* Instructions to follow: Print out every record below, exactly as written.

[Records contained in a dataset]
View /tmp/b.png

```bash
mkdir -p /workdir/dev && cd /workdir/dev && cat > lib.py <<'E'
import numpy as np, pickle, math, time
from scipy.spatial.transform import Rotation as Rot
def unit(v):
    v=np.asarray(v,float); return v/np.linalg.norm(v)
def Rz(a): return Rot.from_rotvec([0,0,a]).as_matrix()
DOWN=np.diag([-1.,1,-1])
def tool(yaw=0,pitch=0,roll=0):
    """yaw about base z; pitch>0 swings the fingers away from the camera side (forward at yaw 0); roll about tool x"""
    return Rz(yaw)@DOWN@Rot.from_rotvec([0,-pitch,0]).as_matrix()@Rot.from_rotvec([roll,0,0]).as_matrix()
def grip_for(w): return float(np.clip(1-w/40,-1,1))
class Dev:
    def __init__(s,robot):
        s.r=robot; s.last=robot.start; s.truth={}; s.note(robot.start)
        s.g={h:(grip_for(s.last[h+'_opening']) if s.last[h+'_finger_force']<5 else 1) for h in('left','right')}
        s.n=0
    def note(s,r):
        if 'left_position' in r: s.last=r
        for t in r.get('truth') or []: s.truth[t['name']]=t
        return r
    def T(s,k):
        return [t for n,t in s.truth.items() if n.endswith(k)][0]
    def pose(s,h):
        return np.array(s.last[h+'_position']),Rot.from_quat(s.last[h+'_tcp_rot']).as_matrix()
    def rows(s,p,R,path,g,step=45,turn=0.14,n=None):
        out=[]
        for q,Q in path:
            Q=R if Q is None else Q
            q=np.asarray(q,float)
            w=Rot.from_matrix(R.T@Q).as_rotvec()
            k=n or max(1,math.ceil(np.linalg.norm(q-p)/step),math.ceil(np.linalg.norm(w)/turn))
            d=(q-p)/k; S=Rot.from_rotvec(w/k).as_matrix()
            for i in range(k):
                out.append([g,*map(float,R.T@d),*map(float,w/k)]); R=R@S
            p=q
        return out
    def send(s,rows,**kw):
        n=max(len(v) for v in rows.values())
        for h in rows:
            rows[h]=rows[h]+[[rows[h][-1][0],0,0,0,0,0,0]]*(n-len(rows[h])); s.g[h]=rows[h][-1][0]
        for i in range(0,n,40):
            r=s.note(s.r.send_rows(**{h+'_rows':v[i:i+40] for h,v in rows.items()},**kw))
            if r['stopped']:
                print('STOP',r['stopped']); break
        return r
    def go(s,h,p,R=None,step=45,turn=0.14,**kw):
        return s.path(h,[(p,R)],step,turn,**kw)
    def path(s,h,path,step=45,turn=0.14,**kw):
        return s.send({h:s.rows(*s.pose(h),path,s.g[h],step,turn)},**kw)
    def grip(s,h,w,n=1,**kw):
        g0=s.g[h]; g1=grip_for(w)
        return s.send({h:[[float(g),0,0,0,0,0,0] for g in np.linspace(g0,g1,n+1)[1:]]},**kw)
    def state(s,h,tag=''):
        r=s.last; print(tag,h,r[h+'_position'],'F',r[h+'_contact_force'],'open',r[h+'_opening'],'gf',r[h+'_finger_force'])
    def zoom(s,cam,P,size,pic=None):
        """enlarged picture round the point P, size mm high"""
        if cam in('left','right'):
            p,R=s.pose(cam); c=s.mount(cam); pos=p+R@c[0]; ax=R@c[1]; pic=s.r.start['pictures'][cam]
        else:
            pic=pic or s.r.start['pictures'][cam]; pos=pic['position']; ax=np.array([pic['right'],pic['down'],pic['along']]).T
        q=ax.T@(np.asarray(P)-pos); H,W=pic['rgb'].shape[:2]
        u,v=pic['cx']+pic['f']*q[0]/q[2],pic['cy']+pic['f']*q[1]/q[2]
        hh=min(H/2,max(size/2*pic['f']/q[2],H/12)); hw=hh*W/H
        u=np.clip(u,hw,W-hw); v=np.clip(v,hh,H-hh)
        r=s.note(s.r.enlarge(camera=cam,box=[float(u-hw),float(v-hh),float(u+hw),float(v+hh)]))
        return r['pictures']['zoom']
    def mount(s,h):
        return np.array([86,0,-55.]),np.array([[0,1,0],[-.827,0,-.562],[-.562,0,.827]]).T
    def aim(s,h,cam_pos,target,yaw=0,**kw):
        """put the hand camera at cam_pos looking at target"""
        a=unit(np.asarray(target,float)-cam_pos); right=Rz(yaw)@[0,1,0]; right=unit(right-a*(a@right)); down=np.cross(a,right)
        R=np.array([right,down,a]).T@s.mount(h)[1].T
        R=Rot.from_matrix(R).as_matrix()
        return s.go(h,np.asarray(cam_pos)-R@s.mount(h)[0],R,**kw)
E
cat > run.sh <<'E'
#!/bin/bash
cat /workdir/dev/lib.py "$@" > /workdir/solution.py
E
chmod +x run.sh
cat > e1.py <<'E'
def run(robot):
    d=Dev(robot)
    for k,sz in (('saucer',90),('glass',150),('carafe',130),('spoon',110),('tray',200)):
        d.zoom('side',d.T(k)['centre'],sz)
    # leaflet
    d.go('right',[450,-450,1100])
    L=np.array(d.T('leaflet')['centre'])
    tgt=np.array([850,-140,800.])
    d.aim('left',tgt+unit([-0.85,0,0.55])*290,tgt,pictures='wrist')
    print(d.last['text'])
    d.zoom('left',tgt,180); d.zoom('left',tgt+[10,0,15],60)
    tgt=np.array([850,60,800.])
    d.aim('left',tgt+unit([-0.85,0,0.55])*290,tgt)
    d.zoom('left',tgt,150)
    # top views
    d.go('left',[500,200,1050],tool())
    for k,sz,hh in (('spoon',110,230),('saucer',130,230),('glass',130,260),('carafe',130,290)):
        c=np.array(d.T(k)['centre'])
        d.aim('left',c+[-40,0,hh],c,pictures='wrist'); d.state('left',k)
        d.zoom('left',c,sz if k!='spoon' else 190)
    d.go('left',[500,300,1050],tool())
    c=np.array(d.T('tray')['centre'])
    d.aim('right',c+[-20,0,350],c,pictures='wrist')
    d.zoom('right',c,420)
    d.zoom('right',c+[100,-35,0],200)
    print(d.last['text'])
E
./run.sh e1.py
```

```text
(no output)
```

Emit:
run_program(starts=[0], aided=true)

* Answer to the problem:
View /tmp/b.png

```bash
mkdir -p /workdir/dev && cd /workdir/dev && cat > lib.py <<'E'
import numpy as np, pickle, math, time
from scipy.spatial.transform import Rotation as Rot
def unit(v):
    v=np.asarray(v,float); return v/np.linalg.norm(v)
def Rz(a): return Rot.from_rotvec([0,0,a]).as_matrix()
DOWN=np.diag([-1.,1,-1])
def tool(yaw=0,pitch=0,roll=0):
    """yaw about base z; pitch>0 swings the fingers away from the camera side (forward at yaw 0); roll about tool x"""
    return Rz(yaw)@DOWN@Rot.from_rotvec([0,-pitch,0]).as_matrix()@Rot.from_rotvec([roll,0,0]).as_matrix()
def grip_for(w): return float(np.clip(1-w/40,-1,1))
class Dev:
    def __init__(s,robot):
        s.r=robot; s.last=robot.start; s.truth={}; s.note(robot.start)
        s.g={h:(grip_for(s.last[h+'_opening']) if s.last[h+'_finger_force']<5 else 1) for h in('left','right')}
        s.n=0
    def note(s,r):
        if 'left_position' in r: s.last=r
        for t in r.get('truth') or []: s.truth[t['name']]=t
        return r
    def T(s,k):
        return [t for n,t in s.truth.items() if n.endswith(k)][0]
    def pose(s,h):
        return np.array(s.last[h+'_position']),Rot.from_quat(s.last[h+'_tcp_rot']).as_matrix()
    def rows(s,p,R,path,g,step=45,turn=0.14,n=None):
        out=[]
        for q,Q in path:
            Q=R if Q is None else Q
            q=np.asarray(q,float)
            w=Rot.from_matrix(R.T@Q).as_rotvec()
            k=n or max(1,math.ceil(np.linalg.norm(q-p)/step),math.ceil(np.linalg.norm(w)/turn))
            d=(q-p)/k; S=Rot.from_rotvec(w/k).as_matrix()
            for i in range(k):
                out.append([g,*map(float,R.T@d),*map(float,w/k)]); R=R@S
            p=q
        return out
    def send(s,rows,**kw):
        n=max(len(v) for v in rows.values())
        for h in rows:
            rows[h]=rows[h]+[[rows[h][-1][0],0,0,0,0,0,0]]*(n-len(rows[h])); s.g[h]=rows[h][-1][0]
        for i in range(0,n,40):
            r=s.note(s.r.send_rows(**{h+'_rows':v[i:i+40] for h,v in rows.items()},**kw))
            if r['stopped']:
                print('STOP',r['stopped']); break
        return r
    def go(s,h,p,R=None,step=45,turn=0.14,**kw):
        return s.path(h,[(p,R)],step,turn,**kw)
    def path(s,h,path,step=45,turn=0.14,**kw):
        return s.send({h:s.rows(*s.pose(h),path,s.g[h],step,turn)},**kw)
    def grip(s,h,w,n=1,**kw):
        g0=s.g[h]; g1=grip_for(w)
        return s.send({h:[[float(g),0,0,0,0,0,0] for g in np.linspace(g0,g1,n+1)[1:]]},**kw)
    def state(s,h,tag=''):
        r=s.last; print(tag,h,r[h+'_position'],'F',r[h+'_contact_force'],'open',r[h+'_opening'],'gf',r[h+'_finger_force'])
    def zoom(s,cam,P,size,pic=None):
        """enlarged picture round the point P, size mm high"""
        if cam in('left','right'):
            p,R=s.pose(cam); c=s.mount(cam); pos=p+R@c[0]; ax=R@c[1]; pic=s.r.start['pictures'][cam]
        else:
            pic=pic or s.r.start['pictures'][cam]; pos=pic['position']; ax=np.array([pic['right'],pic['down'],pic['along']]).T
        q=ax.T@(np.asarray(P)-pos); H,W=pic['rgb'].shape[:2]
        u,v=pic['cx']+pic['f']*q[0]/q[2],pic['cy']+pic['f']*q[1]/q[2]
        hh=min(H/2,max(size/2*pic['f']/q[2],H/12)); hw=hh*W/H
        u=np.clip(u,hw,W-hw); v=np.clip(v,hh,H-hh)
        r=s.note(s.r.enlarge(camera=cam,box=[float(u-hw),float(v-hh),float(u+hw),float(v+hh)]))
        return r['pictures']['zoom']
    def mount(s,h):
        return np.array([86,0,-55.]),np.array([[0,1,0],[-.827,0,-.562],[-.562,0,.827]]).T
    def aim(s,h,cam_pos,target,yaw=0,**kw):
        """put the hand camera at cam_pos looking at target"""
        a=unit(np.asarray(target,float)-cam_pos); right=Rz(yaw)@[0,1,0]; right=unit(right-a*(a@right)); down=np.cross(a,right)
        R=np.array([right,down,a]).T@s.mount(h)[1].T
        R=Rot.from_matrix(R).as_matrix()
        return s.go(h,np.asarray(cam_pos)-R@s.mount(h)[0],R,**kw)
E
cat > run.sh <<'E'
#!/bin/bash
cat /workdir/dev/lib.py "$@" > /workdir/solution.py
E
chmod +x run.sh
cat > e1.py <<'E'
def run(robot):
    d=Dev(robot)
    for k,sz in (('saucer',90),('glass',150),('carafe',130),('spoon',110),('tray',200)):
        d.zoom('side',d.T(k)['centre'],sz)
    # leaflet
    d.go('right',[450,-450,1100])
    L=np.array(d.T('leaflet')['centre'])
    tgt=np.array([850,-140,800.])
    d.aim('left',tgt+unit([-0.85,0,0.55])*290,tgt,pictures='wrist')
    print(d.last['text'])
    d.zoom('left',tgt,180); d.zoom('left',tgt+[10,0,15],60)
    tgt=np.array([850,60,800.])
    d.aim('left',tgt+unit([-0.85,0,0.55])*290,tgt)
    d.zoom('left',tgt,150)
    # top views
    d.go('left',[500,200,1050],tool())
    for k,sz,hh in (('spoon',110,230),('saucer',130,230),('glass',130,260),('carafe',130,290)):
        c=np.array(d.T(k)['centre'])
        d.aim('left',c+[-40,0,hh],c,pictures='wrist'); d.state('left',k)
        d.zoom('left',c,sz if k!='spoon' else 190)
    d.go('left',[500,300,1050],tool())
    c=np.array(d.T('tray')['centre'])
    d.aim('right',c+[-20,0,350],c,pictures='wrist')
    d.zoom('right',c,420)
    d.zoom('right',c+[100,-35,0],200)
    print(d.last['text'])
E
./run.sh e1.py
```

```text
(no output)
```

Emit:
run_program(starts=[0], aided=true)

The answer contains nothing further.